Habertürk
    Takipde Kalın!
      Günlük gelişmeleri takip edebilmek için habertürk uygulamasını indirin

        BUGÜN itibarıyla yeni bir tartışma konumuz doğdu.

        O da AK Parti grup başkanvekillerinin bugün siyasi partileri ziyaretlerinde önerecekleri yerel seçimin, zamanından 6 ay erkene, 27 Eylül 2013'e alınmasıyla ilgili önerisi.

        Geçmişte MHP Lideri Devlet Bahçeli'nin açık desteği, CHP Lideri Kemal Kılıçdaroğlu'nun da "Eğer uzlaşırlarsa biz de destek veririz" açıklamasına bakılırsa aslında sorun yok gibi gözüküyor.

        Ancak işin çözümü için yasama Meclis'inde görev yapan siyasi partilerin uzlaşması yetmiyor.

        Yüksek yargının da kararını revize etmesi gerekiyor.

        Çünkü buna ilişkin Anayasa Mahkemesi'nin 1988 tarihli kararı hâlâ geçerliliğini koruyor...

        ÖZAL DA İSTEMİŞTİ

        Anımsatmak gerekirse...

        Dönemin başbakanı merhum Turgut Özal da seçimleri bugün olduğu gibi 6 ay erkene almak istemiş, SHP Anayasa Mahkemesi'ne gitmişti.

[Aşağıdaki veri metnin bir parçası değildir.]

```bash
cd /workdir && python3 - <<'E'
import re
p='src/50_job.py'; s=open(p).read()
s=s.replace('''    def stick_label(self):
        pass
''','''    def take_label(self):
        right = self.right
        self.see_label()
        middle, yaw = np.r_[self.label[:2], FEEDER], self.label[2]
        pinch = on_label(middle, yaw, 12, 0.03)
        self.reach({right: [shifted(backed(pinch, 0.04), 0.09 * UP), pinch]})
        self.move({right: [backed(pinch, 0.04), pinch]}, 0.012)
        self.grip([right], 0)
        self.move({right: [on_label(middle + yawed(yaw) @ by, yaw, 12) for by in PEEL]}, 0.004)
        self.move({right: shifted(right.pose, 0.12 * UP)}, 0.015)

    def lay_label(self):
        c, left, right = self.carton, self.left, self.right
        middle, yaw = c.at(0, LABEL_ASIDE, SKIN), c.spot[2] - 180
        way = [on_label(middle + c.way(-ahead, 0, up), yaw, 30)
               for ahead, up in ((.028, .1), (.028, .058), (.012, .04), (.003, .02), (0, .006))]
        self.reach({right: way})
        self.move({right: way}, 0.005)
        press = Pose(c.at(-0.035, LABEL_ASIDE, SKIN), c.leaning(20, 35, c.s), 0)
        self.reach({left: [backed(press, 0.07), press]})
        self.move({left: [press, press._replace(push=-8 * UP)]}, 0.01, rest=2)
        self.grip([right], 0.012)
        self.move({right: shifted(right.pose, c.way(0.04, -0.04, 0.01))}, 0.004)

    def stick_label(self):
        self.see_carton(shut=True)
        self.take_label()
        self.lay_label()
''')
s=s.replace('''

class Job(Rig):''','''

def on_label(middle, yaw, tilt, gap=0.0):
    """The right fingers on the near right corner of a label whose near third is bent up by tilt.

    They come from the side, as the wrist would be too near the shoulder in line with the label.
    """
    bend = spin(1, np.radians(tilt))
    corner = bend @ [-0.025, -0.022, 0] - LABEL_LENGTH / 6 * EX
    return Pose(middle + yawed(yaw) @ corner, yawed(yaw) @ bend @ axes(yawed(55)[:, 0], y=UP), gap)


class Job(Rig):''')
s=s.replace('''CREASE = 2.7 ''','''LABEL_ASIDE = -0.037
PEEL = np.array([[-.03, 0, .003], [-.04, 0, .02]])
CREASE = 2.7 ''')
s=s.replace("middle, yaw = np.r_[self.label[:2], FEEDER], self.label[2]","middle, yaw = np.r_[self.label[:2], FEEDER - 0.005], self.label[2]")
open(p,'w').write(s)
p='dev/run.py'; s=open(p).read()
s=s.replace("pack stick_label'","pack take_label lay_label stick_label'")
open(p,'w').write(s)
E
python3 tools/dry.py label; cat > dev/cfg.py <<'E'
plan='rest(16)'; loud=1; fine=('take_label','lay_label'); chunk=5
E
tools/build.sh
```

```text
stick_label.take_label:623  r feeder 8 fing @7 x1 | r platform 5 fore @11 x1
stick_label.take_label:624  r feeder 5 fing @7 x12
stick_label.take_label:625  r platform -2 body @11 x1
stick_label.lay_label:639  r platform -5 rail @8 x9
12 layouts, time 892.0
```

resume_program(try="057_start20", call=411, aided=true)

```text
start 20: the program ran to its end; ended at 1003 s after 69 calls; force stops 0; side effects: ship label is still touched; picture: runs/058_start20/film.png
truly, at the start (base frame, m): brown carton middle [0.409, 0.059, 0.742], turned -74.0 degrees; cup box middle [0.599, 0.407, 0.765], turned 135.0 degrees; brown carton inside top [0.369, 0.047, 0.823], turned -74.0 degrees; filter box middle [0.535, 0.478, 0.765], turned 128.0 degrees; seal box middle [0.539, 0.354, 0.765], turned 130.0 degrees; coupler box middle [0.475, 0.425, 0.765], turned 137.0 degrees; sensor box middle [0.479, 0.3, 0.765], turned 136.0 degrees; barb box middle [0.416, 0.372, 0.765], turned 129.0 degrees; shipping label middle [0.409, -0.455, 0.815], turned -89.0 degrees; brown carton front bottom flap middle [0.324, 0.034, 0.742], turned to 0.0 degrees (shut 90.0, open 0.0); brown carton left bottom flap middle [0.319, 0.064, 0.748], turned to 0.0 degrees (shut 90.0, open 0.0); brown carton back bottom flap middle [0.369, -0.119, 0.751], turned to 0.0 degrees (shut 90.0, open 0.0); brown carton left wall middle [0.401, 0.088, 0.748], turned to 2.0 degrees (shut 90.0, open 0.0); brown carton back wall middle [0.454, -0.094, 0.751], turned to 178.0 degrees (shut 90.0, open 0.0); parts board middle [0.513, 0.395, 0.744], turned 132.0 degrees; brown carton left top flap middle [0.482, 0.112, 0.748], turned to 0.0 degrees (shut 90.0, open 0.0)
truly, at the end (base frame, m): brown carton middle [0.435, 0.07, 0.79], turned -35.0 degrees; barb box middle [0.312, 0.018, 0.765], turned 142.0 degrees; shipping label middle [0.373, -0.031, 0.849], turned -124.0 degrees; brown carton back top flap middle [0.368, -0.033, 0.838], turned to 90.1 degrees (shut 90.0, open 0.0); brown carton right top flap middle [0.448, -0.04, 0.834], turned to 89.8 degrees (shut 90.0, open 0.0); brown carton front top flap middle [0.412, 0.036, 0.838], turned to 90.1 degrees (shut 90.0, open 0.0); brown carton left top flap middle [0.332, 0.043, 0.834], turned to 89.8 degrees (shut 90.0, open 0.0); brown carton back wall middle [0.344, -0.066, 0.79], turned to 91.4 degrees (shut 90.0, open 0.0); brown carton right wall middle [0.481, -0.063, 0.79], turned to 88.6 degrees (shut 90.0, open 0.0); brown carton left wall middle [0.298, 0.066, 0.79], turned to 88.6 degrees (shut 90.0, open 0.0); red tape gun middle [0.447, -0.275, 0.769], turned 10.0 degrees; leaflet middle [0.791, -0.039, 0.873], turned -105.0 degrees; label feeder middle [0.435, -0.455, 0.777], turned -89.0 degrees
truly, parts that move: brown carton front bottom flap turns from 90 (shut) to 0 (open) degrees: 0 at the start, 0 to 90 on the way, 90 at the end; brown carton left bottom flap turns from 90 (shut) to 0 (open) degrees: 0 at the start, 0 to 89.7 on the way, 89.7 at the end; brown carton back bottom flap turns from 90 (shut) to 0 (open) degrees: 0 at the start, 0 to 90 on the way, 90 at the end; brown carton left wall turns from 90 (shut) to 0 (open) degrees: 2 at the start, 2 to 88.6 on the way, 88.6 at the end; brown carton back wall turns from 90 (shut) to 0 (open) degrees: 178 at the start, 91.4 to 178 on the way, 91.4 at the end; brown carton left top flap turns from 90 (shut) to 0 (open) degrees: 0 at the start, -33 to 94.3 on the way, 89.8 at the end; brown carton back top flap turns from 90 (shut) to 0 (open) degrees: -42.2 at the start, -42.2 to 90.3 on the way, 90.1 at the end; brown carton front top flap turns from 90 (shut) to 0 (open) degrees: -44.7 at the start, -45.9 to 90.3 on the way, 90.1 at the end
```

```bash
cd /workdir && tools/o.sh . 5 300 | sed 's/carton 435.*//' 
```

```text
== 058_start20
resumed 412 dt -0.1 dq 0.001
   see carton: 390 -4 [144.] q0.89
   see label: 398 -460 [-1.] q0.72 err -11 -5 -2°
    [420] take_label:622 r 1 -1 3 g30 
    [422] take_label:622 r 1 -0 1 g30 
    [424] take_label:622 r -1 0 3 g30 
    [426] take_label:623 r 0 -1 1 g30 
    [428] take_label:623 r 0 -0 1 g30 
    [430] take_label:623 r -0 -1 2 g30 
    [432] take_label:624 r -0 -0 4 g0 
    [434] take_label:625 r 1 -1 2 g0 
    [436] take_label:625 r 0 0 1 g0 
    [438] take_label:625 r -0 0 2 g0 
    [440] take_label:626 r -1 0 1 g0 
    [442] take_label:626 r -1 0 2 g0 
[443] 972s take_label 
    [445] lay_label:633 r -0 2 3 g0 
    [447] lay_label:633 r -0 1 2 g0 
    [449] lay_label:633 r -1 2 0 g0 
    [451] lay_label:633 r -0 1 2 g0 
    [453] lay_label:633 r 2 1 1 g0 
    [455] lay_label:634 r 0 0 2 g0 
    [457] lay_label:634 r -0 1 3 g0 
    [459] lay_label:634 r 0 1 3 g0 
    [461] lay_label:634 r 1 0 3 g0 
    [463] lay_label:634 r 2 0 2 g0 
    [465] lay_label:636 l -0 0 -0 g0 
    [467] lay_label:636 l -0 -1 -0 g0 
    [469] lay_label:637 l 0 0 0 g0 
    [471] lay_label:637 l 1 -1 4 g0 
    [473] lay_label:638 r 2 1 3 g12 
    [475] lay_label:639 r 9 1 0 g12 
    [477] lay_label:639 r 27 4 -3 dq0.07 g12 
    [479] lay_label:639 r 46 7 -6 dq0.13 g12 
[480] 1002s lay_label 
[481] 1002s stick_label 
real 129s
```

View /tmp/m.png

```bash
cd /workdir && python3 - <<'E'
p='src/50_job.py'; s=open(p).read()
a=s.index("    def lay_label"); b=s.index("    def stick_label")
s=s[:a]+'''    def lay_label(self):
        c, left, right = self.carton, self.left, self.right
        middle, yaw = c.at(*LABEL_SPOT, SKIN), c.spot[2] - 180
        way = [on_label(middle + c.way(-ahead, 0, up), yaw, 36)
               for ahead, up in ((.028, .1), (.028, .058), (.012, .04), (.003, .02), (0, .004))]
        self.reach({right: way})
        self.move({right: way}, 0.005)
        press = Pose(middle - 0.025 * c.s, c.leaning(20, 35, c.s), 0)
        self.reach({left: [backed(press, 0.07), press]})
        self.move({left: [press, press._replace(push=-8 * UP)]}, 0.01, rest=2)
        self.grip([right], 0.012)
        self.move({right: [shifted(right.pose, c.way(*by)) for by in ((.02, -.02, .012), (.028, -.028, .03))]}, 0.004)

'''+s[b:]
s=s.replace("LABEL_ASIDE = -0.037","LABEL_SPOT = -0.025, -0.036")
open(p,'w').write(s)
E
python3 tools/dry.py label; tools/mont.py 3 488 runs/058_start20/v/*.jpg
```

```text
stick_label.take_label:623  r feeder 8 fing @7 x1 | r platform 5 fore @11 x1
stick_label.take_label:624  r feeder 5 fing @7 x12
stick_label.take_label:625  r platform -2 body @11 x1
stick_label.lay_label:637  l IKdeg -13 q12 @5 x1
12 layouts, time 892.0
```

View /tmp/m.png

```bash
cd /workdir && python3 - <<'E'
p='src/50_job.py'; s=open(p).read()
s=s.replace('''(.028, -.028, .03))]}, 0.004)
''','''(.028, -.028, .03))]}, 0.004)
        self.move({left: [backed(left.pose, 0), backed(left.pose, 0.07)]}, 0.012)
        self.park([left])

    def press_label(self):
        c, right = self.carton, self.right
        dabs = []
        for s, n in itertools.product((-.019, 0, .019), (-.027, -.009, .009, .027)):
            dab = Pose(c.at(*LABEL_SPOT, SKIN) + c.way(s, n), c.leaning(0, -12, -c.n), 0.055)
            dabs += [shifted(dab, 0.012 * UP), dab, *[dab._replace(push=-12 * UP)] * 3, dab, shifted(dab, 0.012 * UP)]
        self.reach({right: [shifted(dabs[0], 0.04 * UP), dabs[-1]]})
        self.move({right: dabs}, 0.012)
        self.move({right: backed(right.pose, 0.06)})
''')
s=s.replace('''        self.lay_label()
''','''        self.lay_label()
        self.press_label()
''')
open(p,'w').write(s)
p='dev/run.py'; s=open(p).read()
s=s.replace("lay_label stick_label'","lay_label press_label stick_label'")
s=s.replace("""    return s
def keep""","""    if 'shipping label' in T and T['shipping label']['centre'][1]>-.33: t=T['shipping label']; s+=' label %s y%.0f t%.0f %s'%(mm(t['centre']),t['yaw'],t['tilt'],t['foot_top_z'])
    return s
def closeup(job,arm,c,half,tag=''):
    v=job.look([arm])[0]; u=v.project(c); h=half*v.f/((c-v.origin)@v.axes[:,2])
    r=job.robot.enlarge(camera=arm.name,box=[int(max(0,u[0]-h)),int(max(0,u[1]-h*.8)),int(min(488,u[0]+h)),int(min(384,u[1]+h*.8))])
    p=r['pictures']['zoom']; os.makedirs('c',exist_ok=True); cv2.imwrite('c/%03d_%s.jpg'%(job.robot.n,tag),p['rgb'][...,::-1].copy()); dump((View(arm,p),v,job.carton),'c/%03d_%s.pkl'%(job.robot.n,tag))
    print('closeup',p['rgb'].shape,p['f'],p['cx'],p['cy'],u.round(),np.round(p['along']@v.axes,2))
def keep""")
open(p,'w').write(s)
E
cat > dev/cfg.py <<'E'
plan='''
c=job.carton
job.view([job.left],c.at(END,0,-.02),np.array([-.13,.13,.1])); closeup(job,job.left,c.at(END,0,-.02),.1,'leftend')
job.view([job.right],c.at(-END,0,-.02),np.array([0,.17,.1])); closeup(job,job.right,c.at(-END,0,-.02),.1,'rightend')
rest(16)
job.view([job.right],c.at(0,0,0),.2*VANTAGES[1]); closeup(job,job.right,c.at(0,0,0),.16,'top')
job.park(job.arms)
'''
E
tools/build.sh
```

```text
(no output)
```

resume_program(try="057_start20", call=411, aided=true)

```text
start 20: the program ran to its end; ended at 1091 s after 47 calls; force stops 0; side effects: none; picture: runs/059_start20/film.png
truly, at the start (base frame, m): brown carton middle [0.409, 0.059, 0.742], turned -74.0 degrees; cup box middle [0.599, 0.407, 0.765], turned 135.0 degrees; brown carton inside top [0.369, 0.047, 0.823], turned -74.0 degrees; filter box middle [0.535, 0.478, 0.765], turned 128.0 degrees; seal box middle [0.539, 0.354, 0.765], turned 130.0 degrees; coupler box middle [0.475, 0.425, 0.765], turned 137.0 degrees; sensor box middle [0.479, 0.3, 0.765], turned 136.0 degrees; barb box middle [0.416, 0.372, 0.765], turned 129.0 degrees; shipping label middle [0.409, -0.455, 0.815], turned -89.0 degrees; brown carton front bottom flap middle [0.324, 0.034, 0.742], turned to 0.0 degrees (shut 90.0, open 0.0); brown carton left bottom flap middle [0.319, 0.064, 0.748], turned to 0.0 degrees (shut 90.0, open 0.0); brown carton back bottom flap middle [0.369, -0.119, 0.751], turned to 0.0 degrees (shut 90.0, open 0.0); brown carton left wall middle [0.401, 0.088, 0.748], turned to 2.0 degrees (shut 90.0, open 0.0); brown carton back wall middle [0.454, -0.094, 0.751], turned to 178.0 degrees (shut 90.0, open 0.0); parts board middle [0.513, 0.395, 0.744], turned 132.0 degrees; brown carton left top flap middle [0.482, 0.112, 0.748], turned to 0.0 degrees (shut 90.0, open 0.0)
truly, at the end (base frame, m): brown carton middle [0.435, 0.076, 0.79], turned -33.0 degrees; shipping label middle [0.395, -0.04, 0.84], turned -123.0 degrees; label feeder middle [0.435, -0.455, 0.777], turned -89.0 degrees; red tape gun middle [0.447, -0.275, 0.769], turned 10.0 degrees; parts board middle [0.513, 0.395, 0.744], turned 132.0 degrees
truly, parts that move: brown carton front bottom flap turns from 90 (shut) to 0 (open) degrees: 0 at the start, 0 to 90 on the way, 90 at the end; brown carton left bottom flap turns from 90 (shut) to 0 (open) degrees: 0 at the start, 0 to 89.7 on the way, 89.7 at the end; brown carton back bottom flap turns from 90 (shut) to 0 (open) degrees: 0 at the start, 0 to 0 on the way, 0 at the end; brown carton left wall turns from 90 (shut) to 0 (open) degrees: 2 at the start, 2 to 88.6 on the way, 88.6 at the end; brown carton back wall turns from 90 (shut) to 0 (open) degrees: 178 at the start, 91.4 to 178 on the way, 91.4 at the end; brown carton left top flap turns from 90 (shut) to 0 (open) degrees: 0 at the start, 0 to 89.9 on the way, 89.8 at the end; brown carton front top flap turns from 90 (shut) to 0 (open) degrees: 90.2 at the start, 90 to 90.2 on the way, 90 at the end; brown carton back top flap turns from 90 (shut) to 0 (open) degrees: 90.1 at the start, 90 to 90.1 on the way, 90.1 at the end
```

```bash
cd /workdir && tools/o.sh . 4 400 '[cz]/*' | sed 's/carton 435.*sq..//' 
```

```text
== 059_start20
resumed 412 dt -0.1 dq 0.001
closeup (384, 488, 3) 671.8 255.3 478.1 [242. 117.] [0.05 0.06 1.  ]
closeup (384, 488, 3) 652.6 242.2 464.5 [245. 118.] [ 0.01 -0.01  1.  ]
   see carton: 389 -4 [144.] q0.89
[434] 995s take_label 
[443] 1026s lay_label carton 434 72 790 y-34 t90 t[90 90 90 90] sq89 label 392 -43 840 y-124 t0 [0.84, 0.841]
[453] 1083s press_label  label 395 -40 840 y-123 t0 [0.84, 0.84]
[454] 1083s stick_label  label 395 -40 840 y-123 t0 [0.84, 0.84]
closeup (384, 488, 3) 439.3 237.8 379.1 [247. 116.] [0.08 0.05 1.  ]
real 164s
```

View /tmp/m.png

        Amaç da ANAP Grup Başkanvekili Mükerrem Taşçıoğlu ve arkadaşlarının Anayasa'nın 127'nci maddesinde yer bulan, "Yerel seçimler beş yılda bir yapılır" hükmünü farklı bir şekilde yorumlayıp Seçim Yasası'nda değişikliğe gitmeleriydi.

        Onlara göre Anayasa'nın bu hükmü, "beşinci yıla girilmesini ifade ediyor, 6 ay erkene alınmasında sakınca görülmüyordu"...

        Ancak Anayasa Mahkemesi öyle yorumlamadı.

        Anayasa'nın 127'nci maddesindeki "Beş yılda bir yapılır" hükmünün "beşinci yılın sonuna" işaret ettiğini kabul etti.

        Seçimin 6 ay öne alınmasına ilişkin yasayı da 13 Haziran 1988'de iptal etti.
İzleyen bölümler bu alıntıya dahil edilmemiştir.